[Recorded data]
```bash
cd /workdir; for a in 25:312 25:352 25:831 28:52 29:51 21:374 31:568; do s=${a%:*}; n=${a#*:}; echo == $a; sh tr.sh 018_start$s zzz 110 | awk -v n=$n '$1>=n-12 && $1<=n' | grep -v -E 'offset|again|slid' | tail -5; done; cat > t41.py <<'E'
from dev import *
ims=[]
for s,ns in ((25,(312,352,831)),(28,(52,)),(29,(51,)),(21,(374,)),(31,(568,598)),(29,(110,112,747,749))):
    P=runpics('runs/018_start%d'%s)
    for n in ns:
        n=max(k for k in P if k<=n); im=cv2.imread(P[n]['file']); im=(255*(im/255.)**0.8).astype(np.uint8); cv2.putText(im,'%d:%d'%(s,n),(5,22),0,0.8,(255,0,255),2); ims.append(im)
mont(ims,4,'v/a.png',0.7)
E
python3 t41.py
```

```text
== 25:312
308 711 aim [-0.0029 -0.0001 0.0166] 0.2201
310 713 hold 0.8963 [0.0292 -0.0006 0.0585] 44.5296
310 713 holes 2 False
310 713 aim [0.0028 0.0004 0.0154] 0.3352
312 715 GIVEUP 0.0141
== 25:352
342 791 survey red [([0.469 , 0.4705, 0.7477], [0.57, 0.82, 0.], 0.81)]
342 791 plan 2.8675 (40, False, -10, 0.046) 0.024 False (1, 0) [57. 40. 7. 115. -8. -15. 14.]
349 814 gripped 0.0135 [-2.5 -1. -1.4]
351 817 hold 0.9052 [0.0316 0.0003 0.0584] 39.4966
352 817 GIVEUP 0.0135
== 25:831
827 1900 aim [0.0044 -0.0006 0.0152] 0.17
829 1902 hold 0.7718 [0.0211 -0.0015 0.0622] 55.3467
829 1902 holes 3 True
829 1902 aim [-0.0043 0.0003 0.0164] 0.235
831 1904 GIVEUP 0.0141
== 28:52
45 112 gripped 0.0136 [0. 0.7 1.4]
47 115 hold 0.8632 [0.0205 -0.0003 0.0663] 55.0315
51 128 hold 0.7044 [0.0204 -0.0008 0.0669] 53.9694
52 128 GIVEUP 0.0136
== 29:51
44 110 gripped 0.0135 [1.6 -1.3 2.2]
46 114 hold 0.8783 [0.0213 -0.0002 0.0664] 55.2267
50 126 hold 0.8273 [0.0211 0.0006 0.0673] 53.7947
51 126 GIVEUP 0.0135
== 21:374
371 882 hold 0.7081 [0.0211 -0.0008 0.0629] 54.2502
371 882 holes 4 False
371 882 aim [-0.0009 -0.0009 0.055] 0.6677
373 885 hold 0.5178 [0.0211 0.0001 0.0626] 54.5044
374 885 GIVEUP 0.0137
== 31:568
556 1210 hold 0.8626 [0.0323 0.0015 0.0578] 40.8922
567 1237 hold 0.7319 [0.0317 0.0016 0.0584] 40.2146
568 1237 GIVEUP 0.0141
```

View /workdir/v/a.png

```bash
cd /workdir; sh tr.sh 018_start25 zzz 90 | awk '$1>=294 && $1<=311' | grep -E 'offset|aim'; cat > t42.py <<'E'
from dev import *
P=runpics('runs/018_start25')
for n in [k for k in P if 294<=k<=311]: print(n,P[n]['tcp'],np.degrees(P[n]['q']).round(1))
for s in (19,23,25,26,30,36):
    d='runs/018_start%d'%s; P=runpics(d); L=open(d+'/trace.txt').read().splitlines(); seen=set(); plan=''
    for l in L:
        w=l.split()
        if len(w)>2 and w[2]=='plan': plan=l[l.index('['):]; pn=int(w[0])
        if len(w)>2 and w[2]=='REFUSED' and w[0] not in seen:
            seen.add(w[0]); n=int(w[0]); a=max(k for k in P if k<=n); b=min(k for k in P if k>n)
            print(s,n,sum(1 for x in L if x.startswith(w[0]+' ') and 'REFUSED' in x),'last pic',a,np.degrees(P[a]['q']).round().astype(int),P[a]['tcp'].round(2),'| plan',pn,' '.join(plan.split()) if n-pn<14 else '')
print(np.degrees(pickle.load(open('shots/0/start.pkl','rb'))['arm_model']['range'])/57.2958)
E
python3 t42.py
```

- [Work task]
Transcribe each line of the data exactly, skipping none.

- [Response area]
```bash
cd /workdir; for a in 25:312 25:352 25:831 28:52 29:51 21:374 31:568; do s=${a%:*}; n=${a#*:}; echo == $a; sh tr.sh 018_start$s zzz 110 | awk -v n=$n '$1>=n-12 && $1<=n' | grep -v -E 'offset|again|slid' | tail -5; done; cat > t41.py <<'E'
from dev import *
ims=[]
for s,ns in ((25,(312,352,831)),(28,(52,)),(29,(51,)),(21,(374,)),(31,(568,598)),(29,(110,112,747,749))):
    P=runpics('runs/018_start%d'%s)
    for n in ns:
        n=max(k for k in P if k<=n); im=cv2.imread(P[n]['file']); im=(255*(im/255.)**0.8).astype(np.uint8); cv2.putText(im,'%d:%d'%(s,n),(5,22),0,0.8,(255,0,255),2); ims.append(im)
mont(ims,4,'v/a.png',0.7)
E
python3 t41.py
```

```text
== 25:312
308 711 aim [-0.0029 -0.0001 0.0166] 0.2201
310 713 hold 0.8963 [0.0292 -0.0006 0.0585] 44.5296
310 713 holes 2 False
310 713 aim [0.0028 0.0004 0.0154] 0.3352
312 715 GIVEUP 0.0141
== 25:352
342 791 survey red [([0.469 , 0.4705, 0.7477], [0.57, 0.82, 0.], 0.81)]
342 791 plan 2.8675 (40, False, -10, 0.046) 0.024 False (1, 0) [57. 40. 7. 115. -8. -15. 14.]
349 814 gripped 0.0135 [-2.5 -1. -1.4]
351 817 hold 0.9052 [0.0316 0.0003 0.0584] 39.4966
352 817 GIVEUP 0.0135
== 25:831
827 1900 aim [0.0044 -0.0006 0.0152] 0.17
829 1902 hold 0.7718 [0.0211 -0.0015 0.0622] 55.3467
829 1902 holes 3 True
829 1902 aim [-0.0043 0.0003 0.0164] 0.235
831 1904 GIVEUP 0.0141
== 28:52
45 112 gripped 0.0136 [0. 0.7 1.4]
47 115 hold 0.8632 [0.0205 -0.0003 0.0663] 55.0315
51 128 hold 0.7044 [0.0204 -0.0008 0.0669] 53.9694
52 128 GIVEUP 0.0136
== 29:51
44 110 gripped 0.0135 [1.6 -1.3 2.2]
46 114 hold 0.8783 [0.0213 -0.0002 0.0664] 55.2267
50 126 hold 0.8273 [0.0211 0.0006 0.0673] 53.7947
51 126 GIVEUP 0.0135
== 21:374
371 882 hold 0.7081 [0.0211 -0.0008 0.0629] 54.2502
371 882 holes 4 False
371 882 aim [-0.0009 -0.0009 0.055] 0.6677
373 885 hold 0.5178 [0.0211 0.0001 0.0626] 54.5044
374 885 GIVEUP 0.0137
== 31:568
556 1210 hold 0.8626 [0.0323 0.0015 0.0578] 40.8922
567 1237 hold 0.7319 [0.0317 0.0016 0.0584] 40.2146
568 1237 GIVEUP 0.0141
```

View /workdir/v/a.png

```bash
cd /workdir; sh tr.sh 018_start25 zzz 90 | awk '$1>=294 && $1<=311' | grep -E 'offset|aim'; cat > t42.py <<'E'
from dev import *
P=runpics('runs/018_start25')
for n in [k for k in P if 294<=k<=311]: print(n,P[n]['tcp'],np.degrees(P[n]['q']).round(1))
for s in (19,23,25,26,30,36):
    d='runs/018_start%d'%s; P=runpics(d); L=open(d+'/trace.txt').read().splitlines(); seen=set(); plan=''
    for l in L:
        w=l.split()
        if len(w)>2 and w[2]=='plan': plan=l[l.index('['):]; pn=int(w[0])
        if len(w)>2 and w[2]=='REFUSED' and w[0] not in seen:
            seen.add(w[0]); n=int(w[0]); a=max(k for k in P if k<=n); b=min(k for k in P if k>n)
            print(s,n,sum(1 for x in L if x.startswith(w[0]+' ') and 'REFUSED' in x),'last pic',a,np.degrees(P[a]['q']).round().astype(int),P[a]['tcp'].round(2),'| plan',pn,' '.join(plan.split()) if n-pn<14 else '')
print(np.degrees(pickle.load(open('shots/0/start.pkl','rb'))['arm_model']['range'])/57.2958)
E
python3 t42.py
```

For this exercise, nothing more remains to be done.